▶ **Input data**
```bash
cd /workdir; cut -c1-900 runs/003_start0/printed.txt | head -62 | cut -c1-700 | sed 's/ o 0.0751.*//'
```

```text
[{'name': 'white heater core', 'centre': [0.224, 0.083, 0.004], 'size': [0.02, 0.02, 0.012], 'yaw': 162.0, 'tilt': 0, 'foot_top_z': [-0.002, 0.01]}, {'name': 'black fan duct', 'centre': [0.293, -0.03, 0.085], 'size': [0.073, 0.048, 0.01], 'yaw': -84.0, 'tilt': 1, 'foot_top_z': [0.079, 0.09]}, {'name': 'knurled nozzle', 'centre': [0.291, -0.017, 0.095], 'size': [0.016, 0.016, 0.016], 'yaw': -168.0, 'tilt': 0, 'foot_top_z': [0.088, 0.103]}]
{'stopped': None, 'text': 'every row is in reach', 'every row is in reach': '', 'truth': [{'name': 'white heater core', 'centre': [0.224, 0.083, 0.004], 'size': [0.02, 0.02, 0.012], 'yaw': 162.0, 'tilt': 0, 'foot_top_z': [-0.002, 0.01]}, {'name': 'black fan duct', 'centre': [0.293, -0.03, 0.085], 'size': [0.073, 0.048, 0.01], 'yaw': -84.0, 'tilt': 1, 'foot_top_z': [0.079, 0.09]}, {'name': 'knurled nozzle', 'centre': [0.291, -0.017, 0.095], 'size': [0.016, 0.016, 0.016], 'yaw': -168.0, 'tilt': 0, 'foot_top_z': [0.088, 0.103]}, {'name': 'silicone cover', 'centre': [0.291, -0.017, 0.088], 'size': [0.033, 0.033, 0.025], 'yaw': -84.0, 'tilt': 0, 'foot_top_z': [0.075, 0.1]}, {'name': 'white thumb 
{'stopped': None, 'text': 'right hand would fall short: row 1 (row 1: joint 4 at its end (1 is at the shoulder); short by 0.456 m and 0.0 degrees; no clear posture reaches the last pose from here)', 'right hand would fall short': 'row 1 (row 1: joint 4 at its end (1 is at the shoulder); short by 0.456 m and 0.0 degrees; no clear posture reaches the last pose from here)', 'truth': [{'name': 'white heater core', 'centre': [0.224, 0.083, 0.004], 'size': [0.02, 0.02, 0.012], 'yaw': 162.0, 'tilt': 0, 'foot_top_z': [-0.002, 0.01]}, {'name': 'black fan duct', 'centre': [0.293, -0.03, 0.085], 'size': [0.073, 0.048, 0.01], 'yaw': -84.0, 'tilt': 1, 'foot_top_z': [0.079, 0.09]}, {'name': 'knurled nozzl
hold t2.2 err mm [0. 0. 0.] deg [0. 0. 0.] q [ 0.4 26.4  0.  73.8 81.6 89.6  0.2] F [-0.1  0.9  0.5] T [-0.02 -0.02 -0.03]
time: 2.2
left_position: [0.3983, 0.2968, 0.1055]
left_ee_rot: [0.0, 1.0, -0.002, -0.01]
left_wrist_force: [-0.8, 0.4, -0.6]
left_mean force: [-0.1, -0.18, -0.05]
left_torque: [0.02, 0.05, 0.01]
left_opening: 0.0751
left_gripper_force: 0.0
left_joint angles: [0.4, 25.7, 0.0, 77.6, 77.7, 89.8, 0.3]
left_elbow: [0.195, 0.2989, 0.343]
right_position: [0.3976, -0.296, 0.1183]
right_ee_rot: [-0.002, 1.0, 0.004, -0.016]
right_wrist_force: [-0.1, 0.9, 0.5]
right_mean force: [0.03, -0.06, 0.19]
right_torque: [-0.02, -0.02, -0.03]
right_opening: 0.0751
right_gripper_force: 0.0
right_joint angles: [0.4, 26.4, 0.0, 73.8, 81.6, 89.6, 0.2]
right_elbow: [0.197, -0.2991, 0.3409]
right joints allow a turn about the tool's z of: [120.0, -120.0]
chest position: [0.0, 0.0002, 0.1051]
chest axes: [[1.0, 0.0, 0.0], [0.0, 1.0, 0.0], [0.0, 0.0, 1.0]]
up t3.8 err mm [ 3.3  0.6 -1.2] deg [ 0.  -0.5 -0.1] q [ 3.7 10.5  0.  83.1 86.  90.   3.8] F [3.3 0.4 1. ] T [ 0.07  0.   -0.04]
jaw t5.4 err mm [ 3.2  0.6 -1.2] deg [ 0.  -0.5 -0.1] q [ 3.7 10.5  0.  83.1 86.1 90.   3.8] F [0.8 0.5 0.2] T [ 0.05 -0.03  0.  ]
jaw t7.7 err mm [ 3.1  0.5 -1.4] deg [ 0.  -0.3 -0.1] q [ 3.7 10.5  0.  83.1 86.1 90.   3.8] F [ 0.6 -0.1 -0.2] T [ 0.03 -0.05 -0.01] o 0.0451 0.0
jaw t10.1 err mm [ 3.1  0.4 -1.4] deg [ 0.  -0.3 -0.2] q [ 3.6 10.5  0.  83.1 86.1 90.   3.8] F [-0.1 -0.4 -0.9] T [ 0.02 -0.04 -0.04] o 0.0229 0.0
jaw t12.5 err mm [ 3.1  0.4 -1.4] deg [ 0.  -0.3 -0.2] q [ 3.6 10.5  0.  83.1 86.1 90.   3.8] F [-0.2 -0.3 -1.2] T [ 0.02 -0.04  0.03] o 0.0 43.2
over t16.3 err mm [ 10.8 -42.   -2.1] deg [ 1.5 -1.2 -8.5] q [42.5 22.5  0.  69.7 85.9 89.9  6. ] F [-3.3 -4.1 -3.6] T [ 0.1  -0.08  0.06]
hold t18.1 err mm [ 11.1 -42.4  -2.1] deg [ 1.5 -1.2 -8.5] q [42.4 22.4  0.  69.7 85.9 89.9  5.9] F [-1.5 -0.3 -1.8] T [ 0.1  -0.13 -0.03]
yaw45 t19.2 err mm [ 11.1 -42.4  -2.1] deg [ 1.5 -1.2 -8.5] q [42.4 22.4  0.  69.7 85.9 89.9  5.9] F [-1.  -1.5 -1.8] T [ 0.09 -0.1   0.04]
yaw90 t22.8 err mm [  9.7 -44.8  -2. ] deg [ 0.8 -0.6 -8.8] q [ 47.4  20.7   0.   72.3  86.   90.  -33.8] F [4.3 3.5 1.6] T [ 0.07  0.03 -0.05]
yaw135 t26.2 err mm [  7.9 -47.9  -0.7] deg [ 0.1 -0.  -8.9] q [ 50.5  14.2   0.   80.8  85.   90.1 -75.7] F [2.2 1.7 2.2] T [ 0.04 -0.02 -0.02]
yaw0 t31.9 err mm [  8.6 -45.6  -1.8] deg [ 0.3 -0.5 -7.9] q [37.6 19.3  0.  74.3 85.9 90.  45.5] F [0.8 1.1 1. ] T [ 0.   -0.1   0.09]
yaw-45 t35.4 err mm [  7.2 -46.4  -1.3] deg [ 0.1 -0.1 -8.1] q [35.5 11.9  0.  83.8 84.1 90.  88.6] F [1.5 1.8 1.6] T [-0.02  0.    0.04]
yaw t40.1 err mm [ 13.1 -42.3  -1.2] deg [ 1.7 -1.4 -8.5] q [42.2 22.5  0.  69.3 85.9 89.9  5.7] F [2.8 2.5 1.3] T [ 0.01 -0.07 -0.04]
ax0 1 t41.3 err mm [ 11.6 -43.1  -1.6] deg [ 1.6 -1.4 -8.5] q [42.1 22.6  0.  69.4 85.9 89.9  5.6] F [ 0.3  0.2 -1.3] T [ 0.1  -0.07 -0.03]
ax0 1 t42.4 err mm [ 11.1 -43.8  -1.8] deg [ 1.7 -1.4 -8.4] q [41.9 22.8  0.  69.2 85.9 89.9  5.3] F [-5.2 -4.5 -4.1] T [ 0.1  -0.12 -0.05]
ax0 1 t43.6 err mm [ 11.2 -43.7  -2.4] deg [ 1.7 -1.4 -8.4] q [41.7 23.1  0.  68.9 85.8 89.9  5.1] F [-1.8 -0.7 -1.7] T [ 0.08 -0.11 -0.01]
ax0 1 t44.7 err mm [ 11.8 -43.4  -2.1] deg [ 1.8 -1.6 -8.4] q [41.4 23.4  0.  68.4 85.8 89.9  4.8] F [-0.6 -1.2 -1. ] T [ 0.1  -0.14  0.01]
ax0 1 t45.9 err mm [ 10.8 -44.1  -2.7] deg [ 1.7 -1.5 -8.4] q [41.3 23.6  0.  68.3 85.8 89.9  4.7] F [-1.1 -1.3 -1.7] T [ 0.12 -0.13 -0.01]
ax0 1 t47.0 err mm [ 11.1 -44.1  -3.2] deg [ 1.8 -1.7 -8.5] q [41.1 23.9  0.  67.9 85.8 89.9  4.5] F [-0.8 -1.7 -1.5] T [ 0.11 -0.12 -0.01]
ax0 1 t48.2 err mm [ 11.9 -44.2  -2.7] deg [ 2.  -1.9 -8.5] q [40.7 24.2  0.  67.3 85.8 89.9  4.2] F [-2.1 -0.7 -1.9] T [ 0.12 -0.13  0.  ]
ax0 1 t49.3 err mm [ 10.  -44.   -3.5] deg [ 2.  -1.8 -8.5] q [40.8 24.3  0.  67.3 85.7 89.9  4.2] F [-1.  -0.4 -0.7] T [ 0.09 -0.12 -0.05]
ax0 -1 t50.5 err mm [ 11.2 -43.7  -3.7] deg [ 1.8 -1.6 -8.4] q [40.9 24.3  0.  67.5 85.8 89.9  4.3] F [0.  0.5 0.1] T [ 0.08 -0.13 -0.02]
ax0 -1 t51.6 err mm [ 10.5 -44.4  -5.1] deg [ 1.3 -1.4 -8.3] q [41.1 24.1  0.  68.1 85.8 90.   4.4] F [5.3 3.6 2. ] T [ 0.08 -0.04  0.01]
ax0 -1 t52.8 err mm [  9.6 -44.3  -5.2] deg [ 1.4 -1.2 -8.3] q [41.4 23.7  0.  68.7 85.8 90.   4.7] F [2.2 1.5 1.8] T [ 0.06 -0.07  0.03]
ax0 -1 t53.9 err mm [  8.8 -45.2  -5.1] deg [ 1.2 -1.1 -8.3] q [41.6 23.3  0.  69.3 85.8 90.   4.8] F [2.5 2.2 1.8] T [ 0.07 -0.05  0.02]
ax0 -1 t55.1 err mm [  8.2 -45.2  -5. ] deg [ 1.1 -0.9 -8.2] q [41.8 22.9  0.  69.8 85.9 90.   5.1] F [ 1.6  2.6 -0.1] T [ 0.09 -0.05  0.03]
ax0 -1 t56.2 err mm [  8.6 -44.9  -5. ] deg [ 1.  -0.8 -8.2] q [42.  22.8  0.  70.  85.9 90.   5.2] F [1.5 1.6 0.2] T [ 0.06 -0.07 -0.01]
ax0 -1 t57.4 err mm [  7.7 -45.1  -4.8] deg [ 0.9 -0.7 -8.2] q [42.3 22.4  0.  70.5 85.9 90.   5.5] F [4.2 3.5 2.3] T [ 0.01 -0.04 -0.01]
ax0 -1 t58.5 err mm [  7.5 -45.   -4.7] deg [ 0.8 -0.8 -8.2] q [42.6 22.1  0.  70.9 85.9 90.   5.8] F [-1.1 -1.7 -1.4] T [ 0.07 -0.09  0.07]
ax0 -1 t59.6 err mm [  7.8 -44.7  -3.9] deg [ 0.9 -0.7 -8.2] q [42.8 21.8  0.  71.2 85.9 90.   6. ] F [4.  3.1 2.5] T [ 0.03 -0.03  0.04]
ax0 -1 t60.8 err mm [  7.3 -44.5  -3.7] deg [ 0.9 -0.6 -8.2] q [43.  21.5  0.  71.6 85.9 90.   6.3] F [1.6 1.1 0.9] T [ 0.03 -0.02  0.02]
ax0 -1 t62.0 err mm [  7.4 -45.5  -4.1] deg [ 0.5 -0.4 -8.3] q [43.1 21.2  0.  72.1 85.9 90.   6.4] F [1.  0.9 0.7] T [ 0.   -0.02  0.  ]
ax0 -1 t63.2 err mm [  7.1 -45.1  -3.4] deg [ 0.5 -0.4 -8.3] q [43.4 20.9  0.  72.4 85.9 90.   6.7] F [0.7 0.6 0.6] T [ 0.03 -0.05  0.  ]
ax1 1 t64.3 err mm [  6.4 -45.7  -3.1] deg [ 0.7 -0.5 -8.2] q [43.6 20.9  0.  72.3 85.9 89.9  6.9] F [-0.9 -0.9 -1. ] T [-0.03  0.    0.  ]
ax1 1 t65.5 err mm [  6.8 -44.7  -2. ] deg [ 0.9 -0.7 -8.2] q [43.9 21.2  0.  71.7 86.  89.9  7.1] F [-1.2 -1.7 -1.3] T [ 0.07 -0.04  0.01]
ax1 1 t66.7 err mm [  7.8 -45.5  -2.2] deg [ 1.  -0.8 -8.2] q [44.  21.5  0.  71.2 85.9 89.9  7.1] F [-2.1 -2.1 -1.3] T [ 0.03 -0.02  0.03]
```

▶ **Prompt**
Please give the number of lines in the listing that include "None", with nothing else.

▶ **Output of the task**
2